Em finais de janeiro, Portugal regressou ao mercado da dívida de longo prazo, naquilo que foi anunciado em grandes parangonas como um sucesso da política de austeridade deste governo, e até um sinal de recuperação da nossa “soberania financeira” (Diário de Notícias, 21/1).
A primeira constatação que faz qualquer trabalhador ou pensionista é que este aparente sucesso nada significa para o seu dia-a-dia, pois não se vislumbra nenhuma inversão nas medidas de austeridade. Pelo contrário, já se anunciam novos cortes e sacrifícios! Em segundo lugar, vemos que esta nova colocação de dívida (porque é disso que se trata, mais um empréstimo de milhões para continuar a afundar o país) resulta, não do exercício da tal soberania, mas sim da intervenção duma instituição externa ao país: o Banco Central Europeu (BCE).

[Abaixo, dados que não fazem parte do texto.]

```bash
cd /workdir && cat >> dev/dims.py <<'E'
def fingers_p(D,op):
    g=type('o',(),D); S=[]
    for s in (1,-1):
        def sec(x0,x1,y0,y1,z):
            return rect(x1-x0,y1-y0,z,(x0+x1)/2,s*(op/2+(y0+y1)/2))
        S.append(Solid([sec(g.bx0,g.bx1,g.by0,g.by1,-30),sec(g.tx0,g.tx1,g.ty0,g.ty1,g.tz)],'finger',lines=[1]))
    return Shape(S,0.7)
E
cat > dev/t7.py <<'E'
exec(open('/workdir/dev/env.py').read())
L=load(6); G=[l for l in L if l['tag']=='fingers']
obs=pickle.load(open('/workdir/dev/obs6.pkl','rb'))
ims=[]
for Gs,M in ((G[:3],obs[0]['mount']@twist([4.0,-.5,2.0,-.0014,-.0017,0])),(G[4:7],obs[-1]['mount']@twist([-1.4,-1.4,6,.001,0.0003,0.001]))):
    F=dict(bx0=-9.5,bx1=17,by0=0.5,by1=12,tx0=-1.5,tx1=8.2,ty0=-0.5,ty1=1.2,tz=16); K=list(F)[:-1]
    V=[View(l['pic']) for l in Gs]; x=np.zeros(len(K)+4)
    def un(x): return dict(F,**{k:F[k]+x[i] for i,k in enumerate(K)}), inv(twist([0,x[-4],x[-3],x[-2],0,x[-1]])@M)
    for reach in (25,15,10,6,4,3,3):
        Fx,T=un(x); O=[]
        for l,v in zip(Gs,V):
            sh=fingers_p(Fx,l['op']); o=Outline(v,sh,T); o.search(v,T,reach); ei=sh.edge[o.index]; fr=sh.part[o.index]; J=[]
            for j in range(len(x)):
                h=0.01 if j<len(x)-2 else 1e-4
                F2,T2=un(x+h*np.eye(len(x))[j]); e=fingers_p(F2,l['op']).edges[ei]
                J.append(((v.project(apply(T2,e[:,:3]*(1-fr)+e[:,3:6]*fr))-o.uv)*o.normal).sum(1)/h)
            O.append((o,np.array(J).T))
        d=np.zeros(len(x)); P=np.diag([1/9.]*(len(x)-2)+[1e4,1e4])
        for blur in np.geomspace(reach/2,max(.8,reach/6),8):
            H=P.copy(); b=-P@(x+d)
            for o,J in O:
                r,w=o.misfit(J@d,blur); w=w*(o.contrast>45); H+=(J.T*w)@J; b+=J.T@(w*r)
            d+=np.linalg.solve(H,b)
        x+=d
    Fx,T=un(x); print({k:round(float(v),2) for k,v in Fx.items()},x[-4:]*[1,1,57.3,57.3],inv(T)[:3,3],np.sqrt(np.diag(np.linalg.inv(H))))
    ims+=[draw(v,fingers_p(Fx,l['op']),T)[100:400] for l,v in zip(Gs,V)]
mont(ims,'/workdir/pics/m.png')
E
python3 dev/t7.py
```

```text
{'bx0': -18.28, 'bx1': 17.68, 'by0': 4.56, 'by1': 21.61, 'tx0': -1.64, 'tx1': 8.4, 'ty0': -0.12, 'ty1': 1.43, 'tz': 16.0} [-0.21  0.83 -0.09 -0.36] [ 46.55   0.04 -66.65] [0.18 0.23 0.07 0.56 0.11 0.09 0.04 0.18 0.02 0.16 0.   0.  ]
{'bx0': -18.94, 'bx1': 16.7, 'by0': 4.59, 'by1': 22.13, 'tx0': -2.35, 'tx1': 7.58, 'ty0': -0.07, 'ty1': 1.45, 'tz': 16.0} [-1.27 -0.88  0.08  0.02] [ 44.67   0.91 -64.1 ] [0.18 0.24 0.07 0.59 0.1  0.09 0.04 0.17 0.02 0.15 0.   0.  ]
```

De facto, desde setembro que o BCE decidiu assumir a função de garante das dívidas soberanas no mercado secundário para todos os países da zona euro em processos de ajustamento (não só Portugal, portanto não tem sequer a ver com o facto de Passos Coelho ser “o bom aluno” que tanto gosta de ser).
O BCE assumiu que, em caso de necessidade, compraria os títulos de dívida soberana desses países no mercado secundário. Foi por causa desta garantia que os chamados “investidores” se sentiram confiantes para comprar mais títulos de dívida, o que conferiu ao leilão de 23 de janeiro o tal sucesso, logo bem explorado pela propaganda do governo.
Mas, afinal, porque se mostrou o BCE tão generoso? Tornou-se de repente amigo dos países em dificuldades?
Tudo para salvar o euro
O endividamento dos estados, empresas e famílias é hoje uma forma privilegiada de acumulação de capital, não só devido ao mecanismo dos juros, mas também à especulação que os grandes do mundo financeiro fazem com os títulos de dívida. Compram títulos aqui, vendem-nos acolá, e com este jogo perpétuo acabam realizando lucros extraordinários.
Ao intervir neste mercado para dar garantias aos compradores de dívida, o BCE teve sobretudo como objetivo assegurar que os títulos de dívida em euros não se depreciariam. Se a confiança dos tais credores caísse abruptamente, então eles iriam desfazer-se das suas carteiras de títulos em euros – provocando uma desvalorização geral do euro – e tenderiam a refugiar-se em moedas mais fortes (dólares, ienes, etc.).
Por isso o BCE tomou medidas para garantir que a confiança no euro não se evapore (o que é um risco real face à cada vez maior dificuldade de os estados pagarem as suas dívidas) e que o euro continue a ser “atrativo” para o capital financeiro.
Foi esse o verdadeiro significado da intervenção do BCE no mercado da dívida, e não um qualquer impulso benemérito dirigido aos países sujeitos à austeridade…
Soberania é quando o povo mais ordena!
Afirmar que o regresso de Portugal aos mercados, ou seja, que a decisão do governo de continuar a endividar-se (mesmo que a juros mais favoráveis) é o mesmo que “recuperar a soberania financeira”, como titulava o DN, não lembra ao diabo… Soberania financeira é no mínimo o poder de emitir e gerir a sua moeda, coisa que o país não faz desde que aderiu ao euro. Soberania é não ter Bruxelas a dirigir a nossa economia, a mandar privatizar, fechar empresas e queimar produtos da terra e do mar, como acontece desde a adesão de Portugal à União Europeia (UE) em 1986. A verdadeira soberania é quando a economia está ao serviço das necessidades do povo, e não dos capitalistas que jogam na bolsa o dinheiro de todos nós.
Soberania é quando o povo mais ordena, e o povo português está farto de ter a vida “ordenada” pelos senhores da UE e do FMI!